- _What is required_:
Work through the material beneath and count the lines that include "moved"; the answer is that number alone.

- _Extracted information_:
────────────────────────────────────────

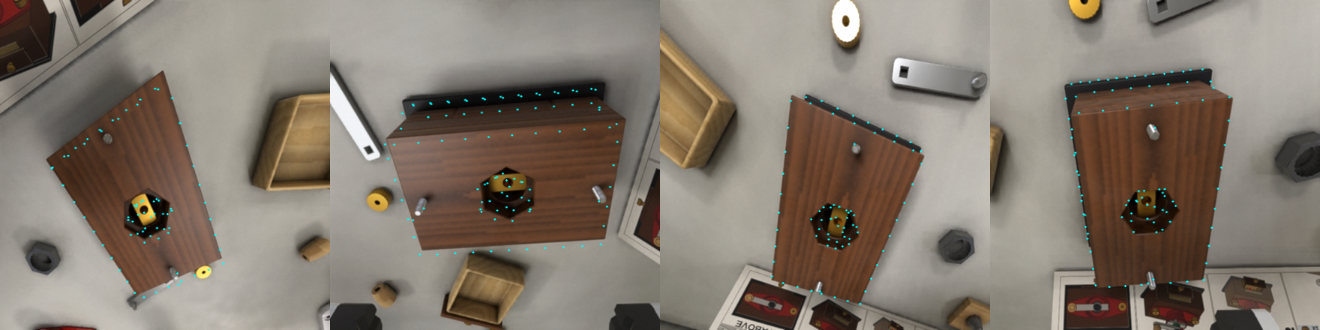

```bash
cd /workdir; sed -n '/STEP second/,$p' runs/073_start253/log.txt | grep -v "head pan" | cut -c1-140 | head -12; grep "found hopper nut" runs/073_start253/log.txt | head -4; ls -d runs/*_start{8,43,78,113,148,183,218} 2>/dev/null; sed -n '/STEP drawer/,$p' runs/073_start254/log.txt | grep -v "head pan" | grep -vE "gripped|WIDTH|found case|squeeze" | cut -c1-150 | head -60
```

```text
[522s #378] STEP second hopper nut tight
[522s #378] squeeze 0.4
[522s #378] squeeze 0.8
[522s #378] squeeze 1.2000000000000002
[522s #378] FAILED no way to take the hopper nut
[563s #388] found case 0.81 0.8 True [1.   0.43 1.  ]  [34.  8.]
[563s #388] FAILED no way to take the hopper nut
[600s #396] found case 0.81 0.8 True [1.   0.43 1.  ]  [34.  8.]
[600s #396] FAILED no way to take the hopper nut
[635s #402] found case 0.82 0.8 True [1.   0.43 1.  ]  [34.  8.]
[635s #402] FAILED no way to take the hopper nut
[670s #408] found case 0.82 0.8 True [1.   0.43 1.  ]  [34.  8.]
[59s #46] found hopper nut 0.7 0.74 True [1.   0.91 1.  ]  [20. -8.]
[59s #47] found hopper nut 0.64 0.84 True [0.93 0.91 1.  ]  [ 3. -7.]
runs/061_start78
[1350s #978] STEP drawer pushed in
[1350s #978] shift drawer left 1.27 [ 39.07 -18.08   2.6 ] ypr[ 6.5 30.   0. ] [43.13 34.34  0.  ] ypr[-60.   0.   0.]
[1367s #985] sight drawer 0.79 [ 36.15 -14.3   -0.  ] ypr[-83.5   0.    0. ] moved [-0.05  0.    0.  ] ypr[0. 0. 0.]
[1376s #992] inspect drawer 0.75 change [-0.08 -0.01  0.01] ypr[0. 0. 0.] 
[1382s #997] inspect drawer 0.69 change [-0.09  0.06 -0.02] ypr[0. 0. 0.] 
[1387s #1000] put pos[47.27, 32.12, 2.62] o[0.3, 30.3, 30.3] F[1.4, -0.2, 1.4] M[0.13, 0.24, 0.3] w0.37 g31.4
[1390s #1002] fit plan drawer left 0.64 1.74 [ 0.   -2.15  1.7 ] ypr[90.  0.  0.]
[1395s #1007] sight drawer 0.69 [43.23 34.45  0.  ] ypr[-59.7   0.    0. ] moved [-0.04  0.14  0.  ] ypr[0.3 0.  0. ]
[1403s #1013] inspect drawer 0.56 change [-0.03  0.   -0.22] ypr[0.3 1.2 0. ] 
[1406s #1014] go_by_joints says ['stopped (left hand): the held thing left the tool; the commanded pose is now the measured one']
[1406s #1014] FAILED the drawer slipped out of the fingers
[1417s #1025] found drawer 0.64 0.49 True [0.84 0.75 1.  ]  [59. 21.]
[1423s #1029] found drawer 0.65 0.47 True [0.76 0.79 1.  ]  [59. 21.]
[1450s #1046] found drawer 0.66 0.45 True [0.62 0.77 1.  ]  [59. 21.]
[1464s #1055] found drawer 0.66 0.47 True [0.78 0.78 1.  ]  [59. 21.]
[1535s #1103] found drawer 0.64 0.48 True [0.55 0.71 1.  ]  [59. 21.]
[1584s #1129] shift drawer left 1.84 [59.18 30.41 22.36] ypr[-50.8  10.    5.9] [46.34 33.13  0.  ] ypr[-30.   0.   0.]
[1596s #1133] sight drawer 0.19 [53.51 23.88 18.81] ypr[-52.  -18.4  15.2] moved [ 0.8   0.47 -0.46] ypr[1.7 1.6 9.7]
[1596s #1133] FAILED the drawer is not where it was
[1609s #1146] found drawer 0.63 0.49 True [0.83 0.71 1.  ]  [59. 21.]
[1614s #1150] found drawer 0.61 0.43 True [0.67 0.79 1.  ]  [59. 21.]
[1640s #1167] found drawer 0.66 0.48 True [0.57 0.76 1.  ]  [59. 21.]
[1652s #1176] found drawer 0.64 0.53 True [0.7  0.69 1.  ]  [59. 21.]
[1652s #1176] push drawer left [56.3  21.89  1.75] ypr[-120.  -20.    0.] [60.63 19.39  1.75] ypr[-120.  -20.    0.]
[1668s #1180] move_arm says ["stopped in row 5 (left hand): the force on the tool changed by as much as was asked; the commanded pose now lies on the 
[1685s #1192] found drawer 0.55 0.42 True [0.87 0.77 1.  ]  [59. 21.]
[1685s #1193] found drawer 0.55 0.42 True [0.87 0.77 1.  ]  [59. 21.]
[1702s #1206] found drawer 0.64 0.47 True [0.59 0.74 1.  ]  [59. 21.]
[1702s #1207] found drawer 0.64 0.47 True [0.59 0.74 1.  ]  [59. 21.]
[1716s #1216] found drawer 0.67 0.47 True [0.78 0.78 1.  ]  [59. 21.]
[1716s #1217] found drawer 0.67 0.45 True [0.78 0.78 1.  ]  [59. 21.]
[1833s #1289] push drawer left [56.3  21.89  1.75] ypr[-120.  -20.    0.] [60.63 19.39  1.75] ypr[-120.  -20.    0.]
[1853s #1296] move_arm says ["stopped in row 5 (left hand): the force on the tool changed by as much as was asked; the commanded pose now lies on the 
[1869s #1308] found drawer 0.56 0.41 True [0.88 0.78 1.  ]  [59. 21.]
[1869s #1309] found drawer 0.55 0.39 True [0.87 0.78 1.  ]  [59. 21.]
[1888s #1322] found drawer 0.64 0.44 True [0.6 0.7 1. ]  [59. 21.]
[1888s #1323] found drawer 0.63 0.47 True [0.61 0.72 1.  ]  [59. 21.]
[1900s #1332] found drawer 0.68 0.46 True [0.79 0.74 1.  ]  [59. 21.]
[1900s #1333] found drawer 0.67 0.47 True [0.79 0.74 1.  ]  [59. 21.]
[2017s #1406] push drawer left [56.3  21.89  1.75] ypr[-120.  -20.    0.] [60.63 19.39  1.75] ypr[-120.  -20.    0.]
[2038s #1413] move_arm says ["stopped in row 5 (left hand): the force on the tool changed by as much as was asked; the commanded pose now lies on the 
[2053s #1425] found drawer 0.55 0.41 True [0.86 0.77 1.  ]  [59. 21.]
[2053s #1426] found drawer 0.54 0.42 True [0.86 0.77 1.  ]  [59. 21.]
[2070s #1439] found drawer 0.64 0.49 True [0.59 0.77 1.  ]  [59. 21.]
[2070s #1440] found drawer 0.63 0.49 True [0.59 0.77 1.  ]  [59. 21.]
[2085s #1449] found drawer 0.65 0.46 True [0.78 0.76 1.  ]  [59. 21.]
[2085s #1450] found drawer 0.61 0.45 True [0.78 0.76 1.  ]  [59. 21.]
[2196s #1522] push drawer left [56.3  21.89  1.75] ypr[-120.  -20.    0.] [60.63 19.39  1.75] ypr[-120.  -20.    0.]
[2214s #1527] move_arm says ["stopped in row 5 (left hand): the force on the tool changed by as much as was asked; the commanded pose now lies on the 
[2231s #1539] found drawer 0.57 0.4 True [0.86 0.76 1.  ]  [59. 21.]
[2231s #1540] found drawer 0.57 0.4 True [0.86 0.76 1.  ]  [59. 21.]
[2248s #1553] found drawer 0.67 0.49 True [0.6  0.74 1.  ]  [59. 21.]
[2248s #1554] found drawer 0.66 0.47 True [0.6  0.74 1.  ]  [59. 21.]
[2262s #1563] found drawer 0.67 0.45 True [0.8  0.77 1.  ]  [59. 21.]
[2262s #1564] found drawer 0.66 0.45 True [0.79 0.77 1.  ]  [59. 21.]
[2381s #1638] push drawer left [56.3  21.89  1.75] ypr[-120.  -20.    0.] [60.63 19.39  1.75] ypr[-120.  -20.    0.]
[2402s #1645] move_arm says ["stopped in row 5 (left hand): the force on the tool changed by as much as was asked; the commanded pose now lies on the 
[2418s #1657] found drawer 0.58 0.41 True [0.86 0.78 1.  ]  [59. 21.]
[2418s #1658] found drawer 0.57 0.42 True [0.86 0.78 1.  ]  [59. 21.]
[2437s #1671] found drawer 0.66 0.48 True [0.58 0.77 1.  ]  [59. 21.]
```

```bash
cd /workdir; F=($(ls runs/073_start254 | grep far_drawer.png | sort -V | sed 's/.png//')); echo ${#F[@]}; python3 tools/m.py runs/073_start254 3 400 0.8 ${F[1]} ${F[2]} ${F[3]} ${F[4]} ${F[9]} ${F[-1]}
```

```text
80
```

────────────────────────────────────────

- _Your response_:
3